Mich irritiert zunehmend, in welchem Tempo der Rechtsstaat geschwächt wird; Begründung:

  1. Wie stets, überzeugt mich bereits die Argumentation des BGH nicht, ungeschriebene Beweisverwertungsverbote seien nur ganz ausnahmsweise anzuerkennen. Dass es auch anders geht, ohne dass dies einen schwachen Staat zur Folge hat, zeigt das Beispiel der USA. Dort dürfen rechtswidrig gewonnene Beweise den Anklagevorwurf grundsätzlich nicht stützen. Ja, der amerikanische Strafprozess folgt nicht dem Inquisitionsprinzip, weswegen jeder Vergleich hinkt. Aber die derzeitige Doktrin des BGH stellt gar zu viele strafprozessuale Maßgaben in das völlige Belieben der Ermittlungsbehörden, weil selbst gezielte Missachtungen gänzlich folgenlos bleibt. Damit gerät die Strafprozessordnung, die ein faires Verfahren garantieren soll, in weiten Teilen zum bloßen Papiertiger.
  2. Dass das deutsche Recht zu Beweismitteln aus Quellen ausländischer Ermittlungsbehörden nichts weiter regelt, ist offenkundig eine Regelungslücke, die angesichts des mittlerweile regelmäßig stattfindenden Informationsaustauschs nicht hinnehmbar ist.
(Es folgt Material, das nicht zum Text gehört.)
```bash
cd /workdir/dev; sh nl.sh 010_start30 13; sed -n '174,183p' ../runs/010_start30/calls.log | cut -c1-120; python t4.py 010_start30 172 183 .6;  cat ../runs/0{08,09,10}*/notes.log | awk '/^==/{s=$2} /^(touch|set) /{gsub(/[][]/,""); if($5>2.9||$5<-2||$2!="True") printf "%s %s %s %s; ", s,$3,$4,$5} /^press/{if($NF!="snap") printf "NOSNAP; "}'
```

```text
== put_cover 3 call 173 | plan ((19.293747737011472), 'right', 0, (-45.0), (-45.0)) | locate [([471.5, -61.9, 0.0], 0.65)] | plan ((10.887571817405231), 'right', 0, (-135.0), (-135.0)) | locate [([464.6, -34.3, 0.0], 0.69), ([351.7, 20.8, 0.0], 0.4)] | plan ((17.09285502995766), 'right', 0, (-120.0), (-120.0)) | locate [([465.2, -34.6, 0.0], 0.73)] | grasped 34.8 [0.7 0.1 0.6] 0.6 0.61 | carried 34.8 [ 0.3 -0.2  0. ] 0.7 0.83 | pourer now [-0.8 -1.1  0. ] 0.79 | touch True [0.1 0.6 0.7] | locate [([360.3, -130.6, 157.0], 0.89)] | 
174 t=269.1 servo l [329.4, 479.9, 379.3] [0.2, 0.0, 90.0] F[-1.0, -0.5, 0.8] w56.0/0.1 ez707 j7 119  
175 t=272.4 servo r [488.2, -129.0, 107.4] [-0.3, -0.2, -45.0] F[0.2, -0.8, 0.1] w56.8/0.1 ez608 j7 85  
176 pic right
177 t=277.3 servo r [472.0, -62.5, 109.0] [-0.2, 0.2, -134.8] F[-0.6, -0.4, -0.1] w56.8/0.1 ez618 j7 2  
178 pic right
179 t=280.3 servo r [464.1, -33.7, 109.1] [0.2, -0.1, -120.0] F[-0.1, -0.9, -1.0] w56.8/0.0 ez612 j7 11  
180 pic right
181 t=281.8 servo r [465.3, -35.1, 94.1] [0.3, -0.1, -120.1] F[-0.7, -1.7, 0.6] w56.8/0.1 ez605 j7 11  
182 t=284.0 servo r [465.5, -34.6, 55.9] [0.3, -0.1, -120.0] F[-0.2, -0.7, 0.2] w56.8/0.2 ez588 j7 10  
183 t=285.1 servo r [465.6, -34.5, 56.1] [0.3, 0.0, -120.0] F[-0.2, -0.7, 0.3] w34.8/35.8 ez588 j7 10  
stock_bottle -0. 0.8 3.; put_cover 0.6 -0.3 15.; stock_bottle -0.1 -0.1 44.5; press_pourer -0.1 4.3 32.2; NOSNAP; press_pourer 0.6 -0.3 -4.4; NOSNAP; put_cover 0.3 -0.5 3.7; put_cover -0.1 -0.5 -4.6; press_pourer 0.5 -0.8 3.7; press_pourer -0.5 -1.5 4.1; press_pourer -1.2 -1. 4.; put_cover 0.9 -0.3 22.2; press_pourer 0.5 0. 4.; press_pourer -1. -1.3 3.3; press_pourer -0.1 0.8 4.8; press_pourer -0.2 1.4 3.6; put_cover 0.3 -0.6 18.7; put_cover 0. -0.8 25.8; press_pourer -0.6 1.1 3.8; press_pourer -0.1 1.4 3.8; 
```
Die lapidare Feststellung, das sei nun einmal so, ist mehr als unbefriedigend.
  3. Bei der (widerlegbaren) Vermutung, dass andere Mitgliedstaaten das Unionsrecht und insbesondere die Grundrechte einhielten, handelt es sich um eine wenig überzeugende Fiktion. Tatsächlich ist z. B. weder die Vollstreckung von Strafurteilen aus (allen) Mitgliedsstaaten in Deutschland ein Selbstläufer, noch die Vollstreckung deutscher Strafurteile in (allen) Mitgliedsstaaten – wobei es insofern auch keine widerlegbare Vermutung gibt, sondern stets geprüft wird, ob die Entscheidung in einem menschenrechtskonformen Verfahren ergangen ist bzw. die Haftbedingungen menschenrechtskonform sind.
  4. Dazu, welche Folgen eine bewusste Umgehung deutscher strafprozessualer Normen hat, hätte der BGH in einem obiter dictum Stellung beziehen können und sollen. Es ist zu befürchten, dass es auch hier auf den Einzelfall ankommen soll, dass also eine gezielte Missachtung der Anforderungen der StPO auch in dieser Art und Weise in den vielen Fällen folgenlos bleibt.

Praxis der Strafverteidigung

Es ist zu hoffen, dass die Frage dem Bundesverfassungsgericht und ggf. auch dem Europäischen Gerichtshof für Menschenrechte vorgelegt wird. Die Praxis der Strafverteidigung hat sich jedenfalls bis auf weiteres darauf einzustellen, dass sämtliche Kommunikationsdaten in derlei Verfahren in zulässiger Weise gegen den Mandanten verwendet werden dürfen – vom praxisfernen Fall der Folter einmal abgesehen.

Ausblick

Wie schnell dann mit wenigen Äußerungen in einem Chat eine Verurteilung wegen Handels mit Betäubungsmitteln droht, soll in einem Folgebeitrag dargestellt werden. Hierzu besteht bei vielen Mandanten große Unkenntnis.